My work. It is my understanding that in a few years my job would be executed by a machine, faster and cheaper than I am. Soon as they have enough data, I will be jobless, and my one-bedroom apartment with the leaking walls, the floor bed, the smelly kitchen, the rug with dirt embedded and the drapes that make everything dark and nice in my life; it will all be absorbed by the bosses, my life finding a happier reincarnation as a Bottichino countertop in a forgotten corner of the bosses’ bungalow, or their son’s aluminium hoverboard or a family trip to Maldives.
It is not my intention to malign providence and the bestowal of absolutely nothing upon me. Neither do I wish to convey envy of my friend Eugene or my bosses who have money and convenience and other things as I do not. It doesn’t bother me one bit. For hungry I came, hungry I will go, and hungry I remain while I yet draw my salary. And it is a fact well known that the greatest, most precious works have been borne by the starving and the drunk. We’ll just have to see what comes to pass.

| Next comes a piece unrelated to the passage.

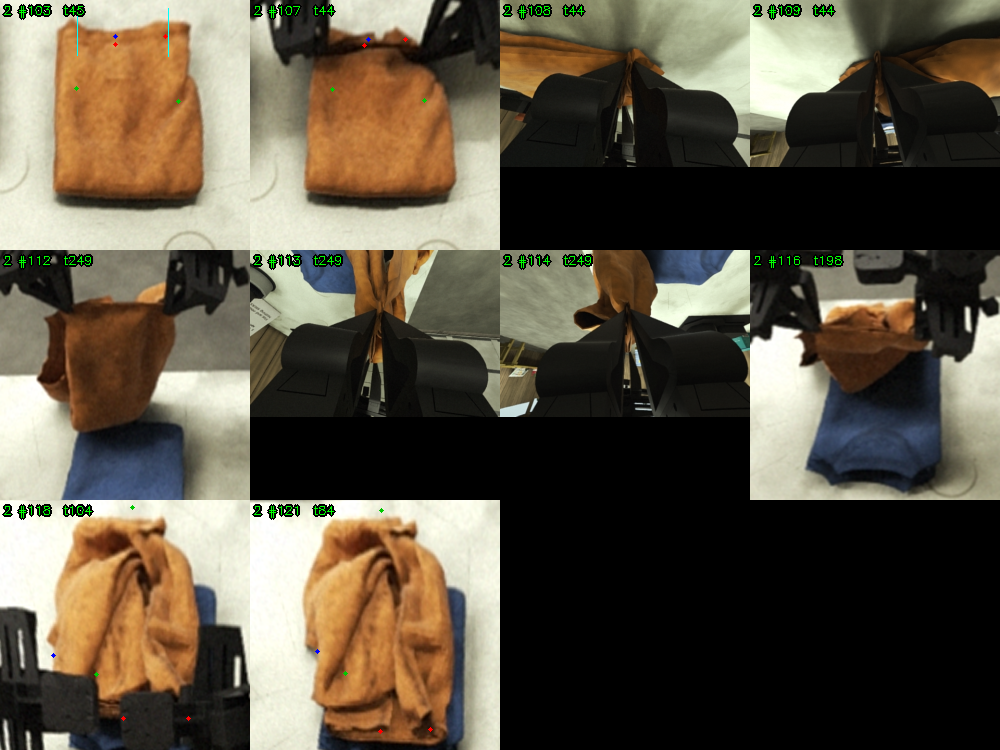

It is time for me to go to dinner. With Susan and Eugene. Eugie is coming to pick me up, it saves the cab fare and fills the distance with conversation.
I put on a warm overcoat, wear a pair of jeans and take my sunglasses.
Downstairs a most ominous whimpering welcomes me. To the left of my building door I see what I think is a rag but when I get closer, gashes of red glistening like the twilight sun, enlighten me that it is really a dog. His slate coloured form is undulating onerously. He is young, perhaps of a couple years, but mauled terribly and about to die, sprawling like a defeated soldier. I touch his neck. Bleeding. Crying Dog, you must’ve gone to the wrong parts, hanging with the wrong crowd. The dog bawls. I look in his eye and see he truly wants me to caress him one last time before he departs. I touch him gently on his scruff, and the dog cries, in half delight.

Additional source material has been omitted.